ネイルチップの革命で流行が変わるか?女性社長の思い
女性の社会進出への手助けになれば
しかし、「一代理店」のため、納得できない部分も多々あった。自分の思いがどんどん強くなって、それだったら、自分で作り上げようって、制作したのがジュネルだ。 ──いったい何が違うのですか? 伊與田:3年半前ですが、そこから真剣にジュネルを開発し出した。準備期間の3年半を経てようやく完成しました。何が違うかと言うと、部類的にはつけ爪なんですけど、その装着方法は瞬間接着剤のような、両面テープのようなもの。さらに両面テープの両方にゲル状になった特製のものがついていて、それで装着する。今、現状あるものは、お湯につけてしばらく置いたら外すとか、ひと手間、面倒臭い。ですが、こちらのジュネルは弊社が開発したオリジナルのコネクターというものがあって、それを爪の形に合わせて張る。つけ爪をぺたんと載せると、チップとコネクターがひっついてはがれない。外す時はある一定の方向にスライドさせる。コネクターが残りますので、何回も使えるし、すごく便利なもの。これは粘着剤なので、粘着性は弱まるんですが、水洗いなどで、汚れを落として頂いたら、また粘着性が戻る。これができたことによって、ネイル好きなのにお仕事柄ネイルができない方、例えば看護師さんだとか、飲食店の女性とか、その方々の割合が今はまだ統計的に多いんですが、これまで諦めていた方も、このジュネルを使えば好きな時(オフの時)にお洒落ができるということです。 また、全国展開するアカデミー(ジュネリスト養成スクール)で研修を受けて資格を取れば、誰でも販売、開業することができる。すでに1000人の販売員が育っている。プロフェッショナルを養成する一方で、「仕事の機会を与えることで、女性の社会進出への手助けになれば」と、伊與田社長は考えている。
ネイル業界の現状は?
──ネイル業界の現状を教えて下さい。 伊與田:ネイルというと、ネイルサロン、ジェルネイルなど、いろいろお店ができていて、近くにできると、(競合店の)値段が少し安かったり、どっちも安くしたり、どんどん価格破壊が進んできている。
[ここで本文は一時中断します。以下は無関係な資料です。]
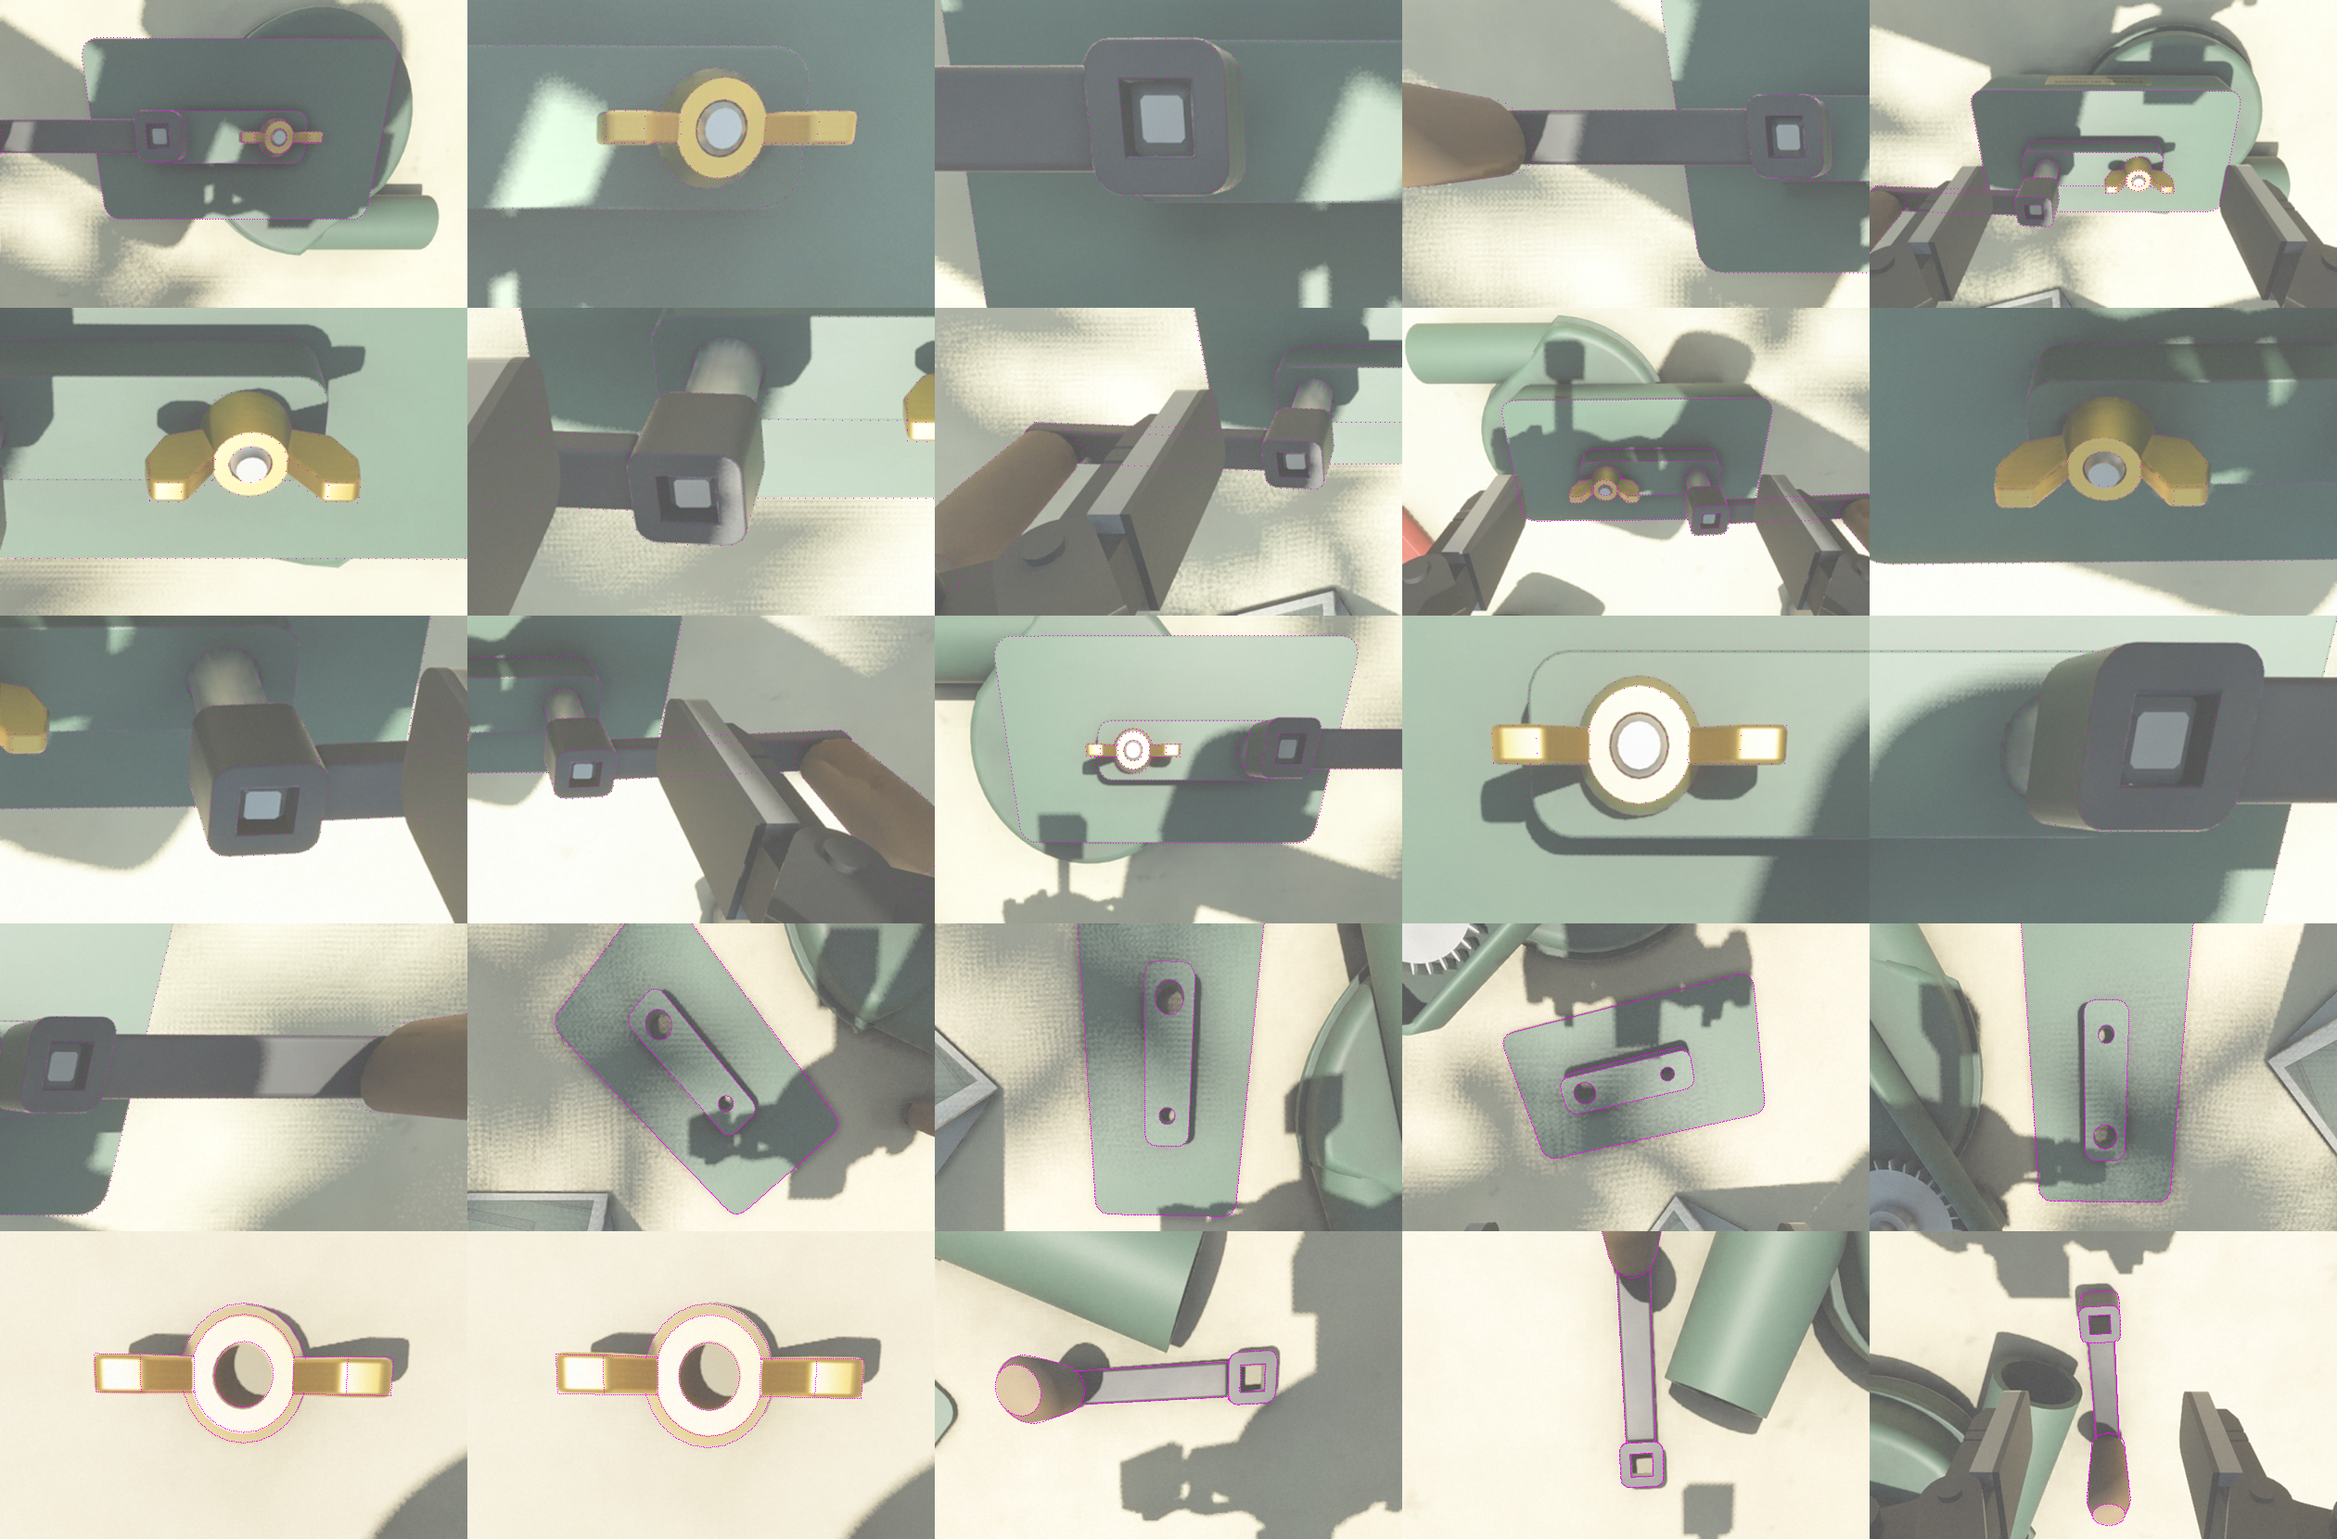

お店をしても儲からない、と言う状況に陥っているようです。ただ、ジュネルはこれまでネイルができなかった方にどうぞという商材なあので、競争にならないんです。 小川会長も「折れない、割れない、そして透明のチップを使って、この上にネイリストさんたちが手作業で作品を作っている、1点1点味がある。機械で生産しているわけではない、まったく新しいものです。“流行が変わる瞬間(とき)”というキャッチコピーで、どんどん広げていきます。ネイルは万国共通で、日本人の技術は凄く高い。日本だけでなく、ヨーロッパであったり、欧米であったり、日本の技術がきっと世界に広がっていくと思います」と、将来性の豊かさを見据えている。 小川会長とは以前から知り合いで、今回、わざわざ駆けつけたフィリッポ・グッチ氏もこのネイルチップに興味を持ち、通訳を通してこう話す。 「イタリアではネイルは塗っている状態です。日本は素晴らしい、びっくりした。最初はわからなかったけど、初めて見ていいものだと思いました。このアイデアは珍しいし、ここから派生するビジネスも出てくる」 世界を視野に入れた「ジュネル」の今後の展開が注目される。 (文責/フリーライター・北代靖典)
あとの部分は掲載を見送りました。